The delivery company requires we pay up front for the delivery and pickup costs. We cannot invoice our customer for the delivery or pickup costs until the project is complete.
We paid a deposit to the subcontractor in 2021 but we will not invoice the customer until 2022. I know the costs should match up with the revenue but this is a new process for us so I want to get it right.
Using the dumpster example, if you pay $500 per month for the dumpster to remain on site for 4 months and $1000 for pickup of debris and removal of dumpster in the 5th month, beginning in December:
December's entry:
Prepaid expense 2,500
Debris removal 500
Checking 3,000
January - March entry
Debris removal 500
Prepaid expense 500
April entry
Debris removal 1000
Prepaid expense 1000
Prepaid expenses represent what your vendor owes you, in this case, the obligation to leave a dumpster at your site until April. The decision to not invoice the customer until the end of the project is a separate issue and may be something you want to revisit in the future... if the hit to cash is a pain point, and if your own CPA/tax preparer determines that income should be recognized as work progresses, even before it is billed (more accrual basis accounting).
Correct me if I'm wrong but, under the IRS's "12-month rule", there's no need to capitalize this expense (create a prepaid expense asset on the balance sheet). It can be fully expensed when paid in 2021. Under the 12-month rule, a taxpayer is not required to capitalize amounts paid to create benefits for the taxpayer that do not extend beyond the earlier of: 1) 12 months after the right or benefit begins or 2) The end of the tax year after the tax year in which the payment is made (2022).

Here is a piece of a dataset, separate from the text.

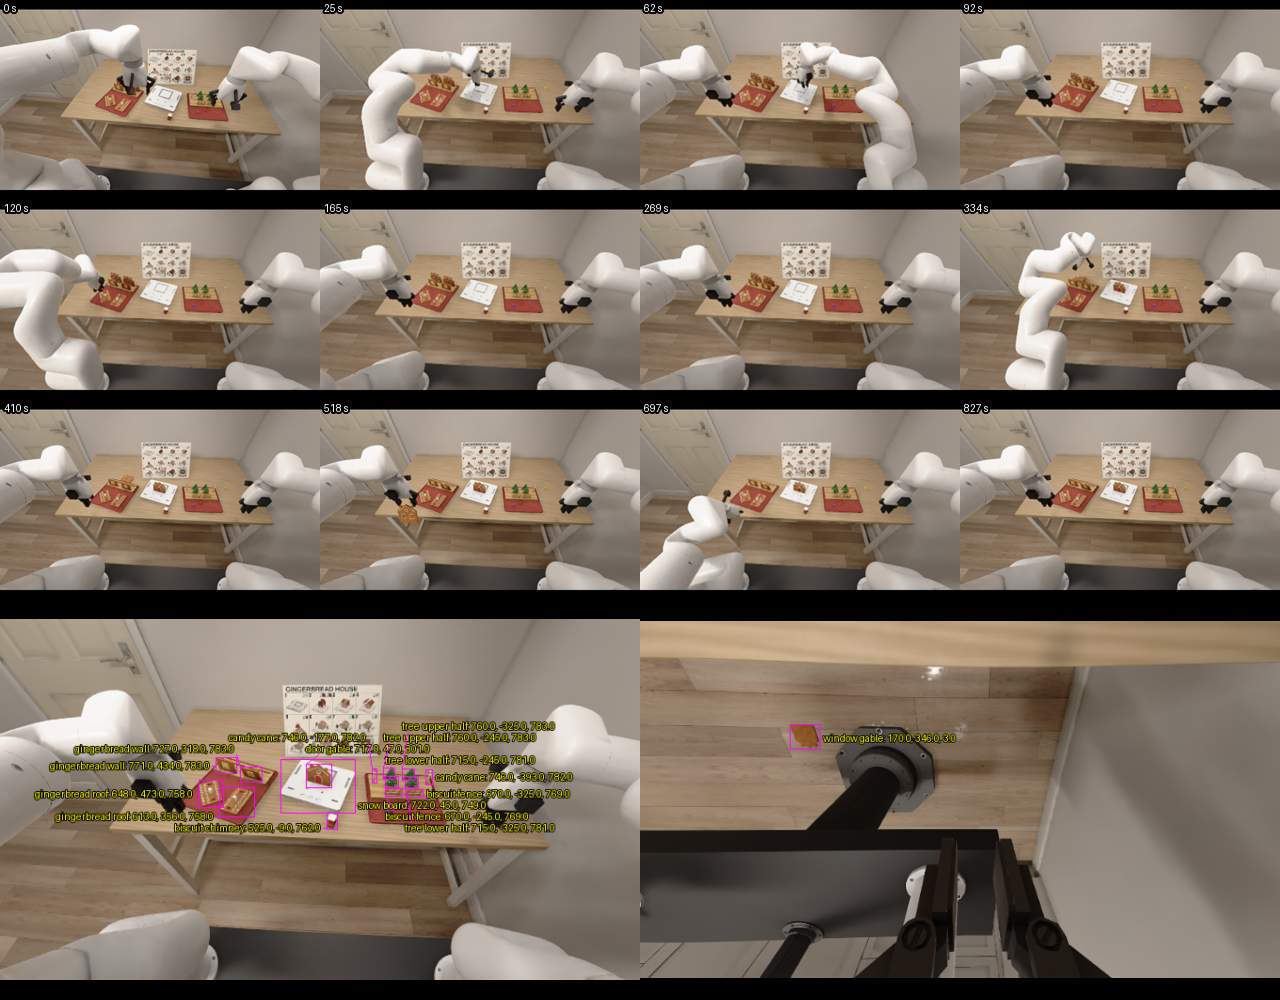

If you need to create GAAP-compliant financial statements (you most likely don't), then capitalizing is correct, but for tax accounting, you can deduct it fully in 2021.
What an excellent comment! Exactly why @sward123 and everyone else using this forum should bring any info obtained here to their own trusted CPA/tax pro. There's no way to discern the type of compliance that these business owners must answer to when they pose a question here. Most of the time, we aren't even told the type of business entity, only the Intuit product they're working with. I was trying to start with the very basics, to determine if an upfront payment could be considered a prepaid expense because the business owner seemed to be wanting to consider it that way. If it's not required, but it's also not prohibited, there's your gray area, and where the business owner has a choice.